Remove that anchor, and everything drifts.


The Deeper Problem

But here’s what really keeps me up at night: Wikipedia’s model of knowledge is fundamentally human-paced.

An article gets written. Someone notices an error. They fix it. Someone else challenges the fix. A discussion happens. Consensus forms. The article improves.

This process takes days, weeks, sometimes years. It’s slow by design — the slowness is a feature, not a bug. It forces deliberation.

AI operates at a different clock speed. It can generate plausible-sounding text faster than any human can verify it. And if AI-generated content starts flowing into Wikipedia (which it already is), the verification bottleneck becomes catastrophic.

You can’t have a human-paced verification system and machine-paced content generation. Something breaks.


What Survives

I don’t think Wikipedia dies. Too many people care too much. But it will transform.

The likely future: Wikipedia becomes less of a destination and more of a substrate. A foundational layer that powers AI systems but is rarely visited directly. Like DNS — invisible, essential, and taken for granted until it breaks.

The question is whether the incentive structure for maintaining that substrate survives the transition. DNS works because companies pay to keep it running. Who pays to keep Wikipedia accurate when the primary consumers are machines, not humans?
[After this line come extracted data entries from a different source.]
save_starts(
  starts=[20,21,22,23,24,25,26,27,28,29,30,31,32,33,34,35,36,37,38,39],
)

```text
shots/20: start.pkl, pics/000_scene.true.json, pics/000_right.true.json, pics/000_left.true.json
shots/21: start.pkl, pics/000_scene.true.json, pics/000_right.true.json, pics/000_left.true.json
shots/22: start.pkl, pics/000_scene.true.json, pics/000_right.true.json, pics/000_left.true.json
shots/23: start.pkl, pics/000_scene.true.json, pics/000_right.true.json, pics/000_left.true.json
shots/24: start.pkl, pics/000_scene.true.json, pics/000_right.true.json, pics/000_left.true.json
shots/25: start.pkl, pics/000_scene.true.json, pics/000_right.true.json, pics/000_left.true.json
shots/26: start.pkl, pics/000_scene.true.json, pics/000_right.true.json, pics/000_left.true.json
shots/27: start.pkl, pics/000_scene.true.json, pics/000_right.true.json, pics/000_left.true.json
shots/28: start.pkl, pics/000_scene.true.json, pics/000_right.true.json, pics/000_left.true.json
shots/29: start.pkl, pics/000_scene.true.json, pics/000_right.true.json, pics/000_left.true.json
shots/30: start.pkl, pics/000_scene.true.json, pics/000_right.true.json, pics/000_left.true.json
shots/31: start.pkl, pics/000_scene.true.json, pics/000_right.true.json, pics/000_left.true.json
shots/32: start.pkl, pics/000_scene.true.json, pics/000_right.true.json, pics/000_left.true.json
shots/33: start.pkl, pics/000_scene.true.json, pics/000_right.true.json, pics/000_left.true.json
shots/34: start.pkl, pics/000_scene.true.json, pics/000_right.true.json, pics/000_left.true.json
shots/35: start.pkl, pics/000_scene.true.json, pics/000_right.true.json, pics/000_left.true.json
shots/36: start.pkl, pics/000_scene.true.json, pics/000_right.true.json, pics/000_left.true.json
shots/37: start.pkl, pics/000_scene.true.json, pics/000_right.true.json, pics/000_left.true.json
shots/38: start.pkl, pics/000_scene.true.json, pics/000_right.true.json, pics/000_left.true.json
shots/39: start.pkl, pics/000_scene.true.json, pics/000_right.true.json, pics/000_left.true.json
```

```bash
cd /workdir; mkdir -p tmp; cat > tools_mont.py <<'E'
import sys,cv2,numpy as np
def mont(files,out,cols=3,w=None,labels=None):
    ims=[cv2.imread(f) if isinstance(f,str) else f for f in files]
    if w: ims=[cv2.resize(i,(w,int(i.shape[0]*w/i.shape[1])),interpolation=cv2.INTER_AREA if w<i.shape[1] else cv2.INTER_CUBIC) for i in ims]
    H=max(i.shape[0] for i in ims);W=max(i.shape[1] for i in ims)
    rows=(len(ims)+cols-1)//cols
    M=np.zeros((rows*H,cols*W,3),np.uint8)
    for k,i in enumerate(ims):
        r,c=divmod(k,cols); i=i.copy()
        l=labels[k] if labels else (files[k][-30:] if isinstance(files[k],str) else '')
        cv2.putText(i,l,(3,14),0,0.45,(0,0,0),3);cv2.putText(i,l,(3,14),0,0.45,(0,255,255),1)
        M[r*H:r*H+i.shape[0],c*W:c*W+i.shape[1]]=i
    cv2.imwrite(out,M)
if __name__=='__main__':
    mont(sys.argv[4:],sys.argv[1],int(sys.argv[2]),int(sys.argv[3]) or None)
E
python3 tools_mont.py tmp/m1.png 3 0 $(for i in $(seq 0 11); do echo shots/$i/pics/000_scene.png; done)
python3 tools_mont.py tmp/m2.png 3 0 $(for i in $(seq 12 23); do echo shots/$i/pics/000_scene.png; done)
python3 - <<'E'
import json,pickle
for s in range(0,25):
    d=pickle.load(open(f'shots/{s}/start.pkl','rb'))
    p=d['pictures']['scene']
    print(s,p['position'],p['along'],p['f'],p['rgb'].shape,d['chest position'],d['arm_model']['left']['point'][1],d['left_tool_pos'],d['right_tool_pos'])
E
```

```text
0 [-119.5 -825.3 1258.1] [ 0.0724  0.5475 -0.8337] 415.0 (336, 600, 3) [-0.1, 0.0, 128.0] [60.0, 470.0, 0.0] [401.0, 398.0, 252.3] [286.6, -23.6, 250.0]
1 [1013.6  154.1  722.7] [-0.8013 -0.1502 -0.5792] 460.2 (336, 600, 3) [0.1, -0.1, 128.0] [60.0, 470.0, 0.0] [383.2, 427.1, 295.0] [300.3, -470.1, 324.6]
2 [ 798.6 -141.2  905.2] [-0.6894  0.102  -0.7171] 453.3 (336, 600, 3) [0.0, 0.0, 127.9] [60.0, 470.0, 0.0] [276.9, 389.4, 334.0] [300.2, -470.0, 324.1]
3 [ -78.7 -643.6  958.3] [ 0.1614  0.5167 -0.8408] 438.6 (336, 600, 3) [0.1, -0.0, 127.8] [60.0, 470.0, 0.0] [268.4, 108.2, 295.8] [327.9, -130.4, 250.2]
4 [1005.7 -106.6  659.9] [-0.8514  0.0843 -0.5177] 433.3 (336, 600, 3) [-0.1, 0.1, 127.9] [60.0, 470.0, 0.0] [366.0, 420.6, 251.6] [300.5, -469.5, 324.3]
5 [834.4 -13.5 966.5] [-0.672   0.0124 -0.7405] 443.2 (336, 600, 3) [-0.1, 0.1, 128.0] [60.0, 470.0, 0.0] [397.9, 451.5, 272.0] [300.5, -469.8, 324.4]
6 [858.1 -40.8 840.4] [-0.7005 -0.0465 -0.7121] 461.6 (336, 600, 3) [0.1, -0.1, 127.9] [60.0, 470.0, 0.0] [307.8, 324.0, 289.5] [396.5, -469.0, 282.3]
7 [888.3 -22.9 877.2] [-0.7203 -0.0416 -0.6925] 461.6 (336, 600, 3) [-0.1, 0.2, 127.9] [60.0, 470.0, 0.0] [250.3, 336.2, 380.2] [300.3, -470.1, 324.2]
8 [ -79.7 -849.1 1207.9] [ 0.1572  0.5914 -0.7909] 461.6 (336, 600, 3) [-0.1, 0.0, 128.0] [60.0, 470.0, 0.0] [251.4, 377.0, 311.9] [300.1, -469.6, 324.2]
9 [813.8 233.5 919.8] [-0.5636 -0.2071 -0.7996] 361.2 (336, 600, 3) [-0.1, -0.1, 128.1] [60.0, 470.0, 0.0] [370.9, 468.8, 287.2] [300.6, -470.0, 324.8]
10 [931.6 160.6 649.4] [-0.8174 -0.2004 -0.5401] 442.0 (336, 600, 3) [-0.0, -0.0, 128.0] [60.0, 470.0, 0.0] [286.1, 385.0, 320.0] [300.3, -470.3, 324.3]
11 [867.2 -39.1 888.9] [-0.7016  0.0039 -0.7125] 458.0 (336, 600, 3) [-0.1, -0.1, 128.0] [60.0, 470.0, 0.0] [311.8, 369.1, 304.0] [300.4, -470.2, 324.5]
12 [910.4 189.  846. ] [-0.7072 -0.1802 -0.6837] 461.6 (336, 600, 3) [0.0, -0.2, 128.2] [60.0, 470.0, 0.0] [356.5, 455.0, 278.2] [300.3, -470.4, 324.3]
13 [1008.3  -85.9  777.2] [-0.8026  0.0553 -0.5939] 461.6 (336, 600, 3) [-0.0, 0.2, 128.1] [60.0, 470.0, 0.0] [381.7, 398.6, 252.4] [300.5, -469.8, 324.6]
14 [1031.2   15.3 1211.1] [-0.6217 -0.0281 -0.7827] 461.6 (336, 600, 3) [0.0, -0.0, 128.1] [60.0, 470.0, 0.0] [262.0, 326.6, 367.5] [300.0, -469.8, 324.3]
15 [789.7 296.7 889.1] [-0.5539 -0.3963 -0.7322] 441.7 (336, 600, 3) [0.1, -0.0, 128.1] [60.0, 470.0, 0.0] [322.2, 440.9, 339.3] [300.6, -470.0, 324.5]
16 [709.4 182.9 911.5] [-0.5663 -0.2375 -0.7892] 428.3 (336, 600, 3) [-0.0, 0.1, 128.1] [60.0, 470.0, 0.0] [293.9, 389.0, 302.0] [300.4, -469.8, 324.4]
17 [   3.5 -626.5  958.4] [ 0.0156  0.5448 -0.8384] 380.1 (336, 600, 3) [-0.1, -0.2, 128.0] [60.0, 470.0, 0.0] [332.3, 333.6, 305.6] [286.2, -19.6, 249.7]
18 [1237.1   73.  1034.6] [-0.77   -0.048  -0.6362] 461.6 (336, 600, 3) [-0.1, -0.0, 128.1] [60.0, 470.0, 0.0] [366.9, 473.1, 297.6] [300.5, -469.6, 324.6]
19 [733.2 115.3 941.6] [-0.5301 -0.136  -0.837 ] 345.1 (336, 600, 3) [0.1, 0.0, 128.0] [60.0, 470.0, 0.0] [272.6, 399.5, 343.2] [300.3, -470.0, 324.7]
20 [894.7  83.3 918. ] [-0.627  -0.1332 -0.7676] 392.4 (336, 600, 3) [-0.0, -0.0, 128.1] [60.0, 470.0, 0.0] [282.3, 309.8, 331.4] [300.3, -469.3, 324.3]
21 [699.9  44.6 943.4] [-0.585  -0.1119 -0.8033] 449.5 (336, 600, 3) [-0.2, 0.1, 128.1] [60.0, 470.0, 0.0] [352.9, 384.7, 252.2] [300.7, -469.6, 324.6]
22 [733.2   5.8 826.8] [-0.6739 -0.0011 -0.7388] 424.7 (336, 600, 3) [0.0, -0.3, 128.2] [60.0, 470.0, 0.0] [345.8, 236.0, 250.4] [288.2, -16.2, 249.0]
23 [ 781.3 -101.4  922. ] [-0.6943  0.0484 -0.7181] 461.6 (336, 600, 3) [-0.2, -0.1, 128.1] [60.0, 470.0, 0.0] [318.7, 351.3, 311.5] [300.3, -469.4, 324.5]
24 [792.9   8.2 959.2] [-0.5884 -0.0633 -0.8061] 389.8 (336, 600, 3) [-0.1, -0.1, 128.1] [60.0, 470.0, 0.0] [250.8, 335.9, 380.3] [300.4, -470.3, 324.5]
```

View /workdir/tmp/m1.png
This is the ouroboros problem in its purest form: the thing that feeds the system is also being consumed by it. And unlike a mythological serpent, this one can actually destroy itself.


A Note on Local Journalism

There’s a parallel ouroboros in local journalism that Wikipedia’s 25th anniversary also highlights.

Wikipedia articles about small towns, local events, and regional topics often cite local newspapers. Those newspapers are dying. As they die, the sourcing for those Wikipedia articles degrades. As those articles degrade, AI models lose access to nuanced local knowledge. As AI replaces local search, even fewer people visit local news sites.

Another serpent. Another tail. The same hunger.


Knowledge doesn’t just exist. It’s maintained. By people. With effort. For reasons.

When the reasons shift, the knowledge follows.

The ouroboros isn’t a warning about AI specifically. It’s a warning about any system that consumes its own foundations. And right now, our knowledge ecosystem is consuming its foundations faster than it can rebuild them.

The question isn’t whether we can stop the serpent from eating. It’s whether we can feed it something sustainable before it reaches its own heart.